После Митиного отъезда Агния Петровна немного помешалась на том, что у нее выходит слишком много продуктов. Прежде мы с Андреем не говорили об этом.
– Ладно, ничего, – сказала я, – последний год. А там…
– В Москву?
– Нет, в Петроград.
– У тебя есть кто-нибудь в Петрограде?
Я сказала «нет», потому что нельзя же было рассчитывать на неведомого Василия Алексеевича, которому мама написала большое письмо и не получила ответа.
Зато в Петрограде находился Институт экранного искусства. Но Андрей еще не знал, что я решила стать киноартисткой.
Он помолчал.
– В декабре я приеду на каникулы, – возразил он серьезно, – и уговорю тебя послать бумаги в Москву. Ты выбираешь Петроград под влиянием литературы. А на деле медицинская жизнь гораздо богаче в Москве.
Мы дошли до пристани и, не сговариваясь, повернули назад. Как обычно в дни сплава, базар с Торговой площади переехал к Тесьме, и на пристани было грязно и шумно.
– Андрей, – начала я с трудом, – мне давно хотелось сказать тебе… Конечно, это покажется тебе неожиданным, хотя на самом деле я решилась давно и просто скрывала, потому что боялась, что ребята станут смеяться. И действительно… Возможно, что у меня нет таланта… Я имею в виду театральный талант. Но ты понимаешь…

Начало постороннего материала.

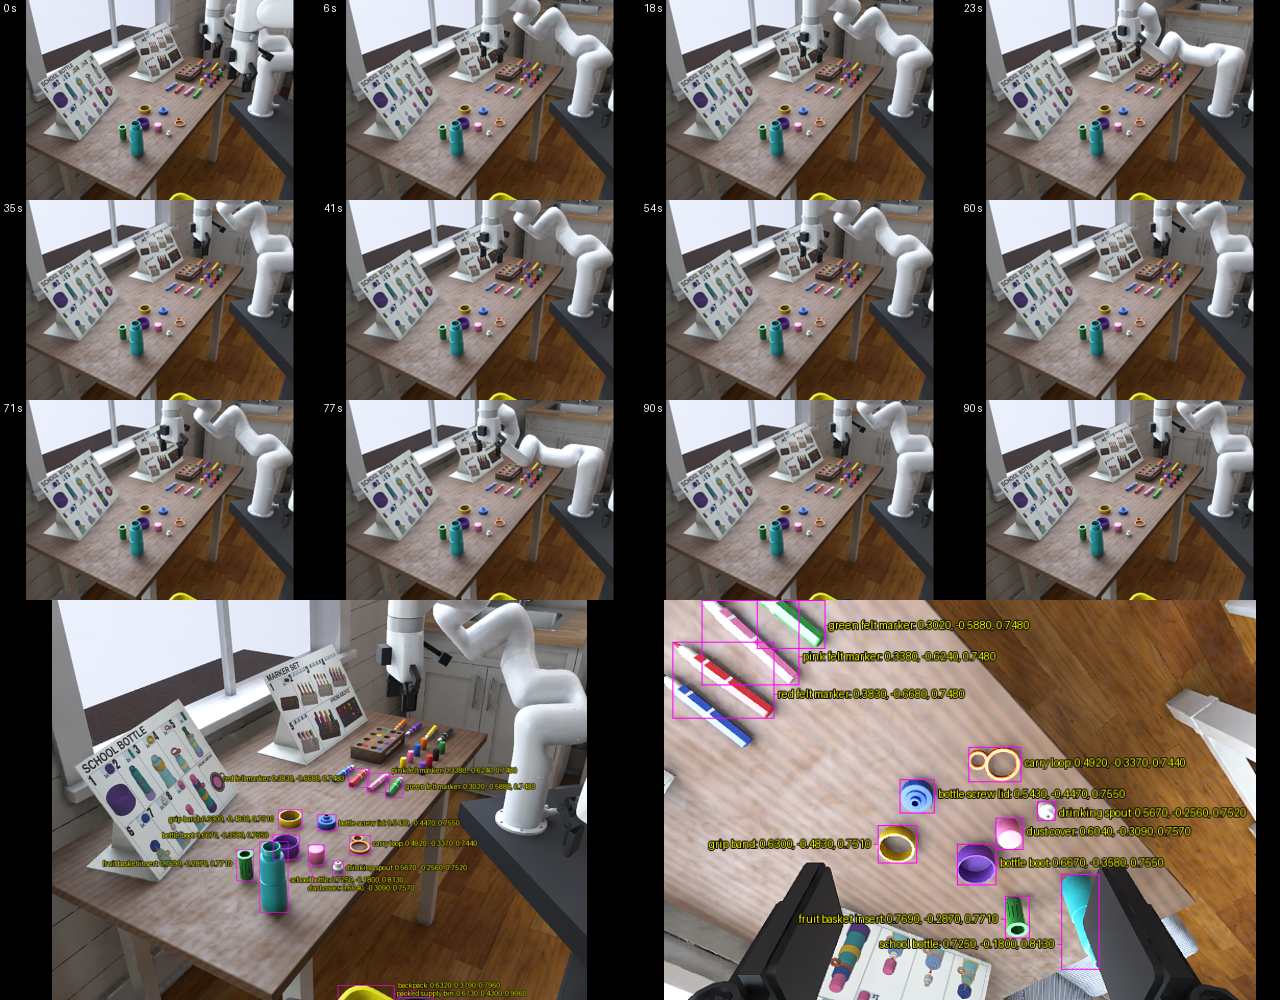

Андрей слушал спокойно, но, когда я сказала о театральном таланте, у него удивленно дрогнуло лицо. Он расстроился, я заметила это сразу.
– Я знаю, ты будешь упрекать меня за то, что я не боролась с этим увлечением. Но мне было стыдно, потому что я столько лет говорила, что пойду на медицинский, а тут вдруг задумала стать артисткой, да еще артисткой кино.
У Андрея снова дрогнуло лицо – и на этот раз с еще большей тревогой.
– Постой-ка, – медленно сказал он. – Но ведь для этого… Ну что получилось бы, если бы я вдруг задумал учиться петь – ты знаешь, что у меня за голос! Нина поступает в консерваторию – так ведь нет сомнений в том, что у нее есть дарование. И то неизвестно, артистическое ли это дарование, потому что превосходные певцы иногда совершенно не умеют играть.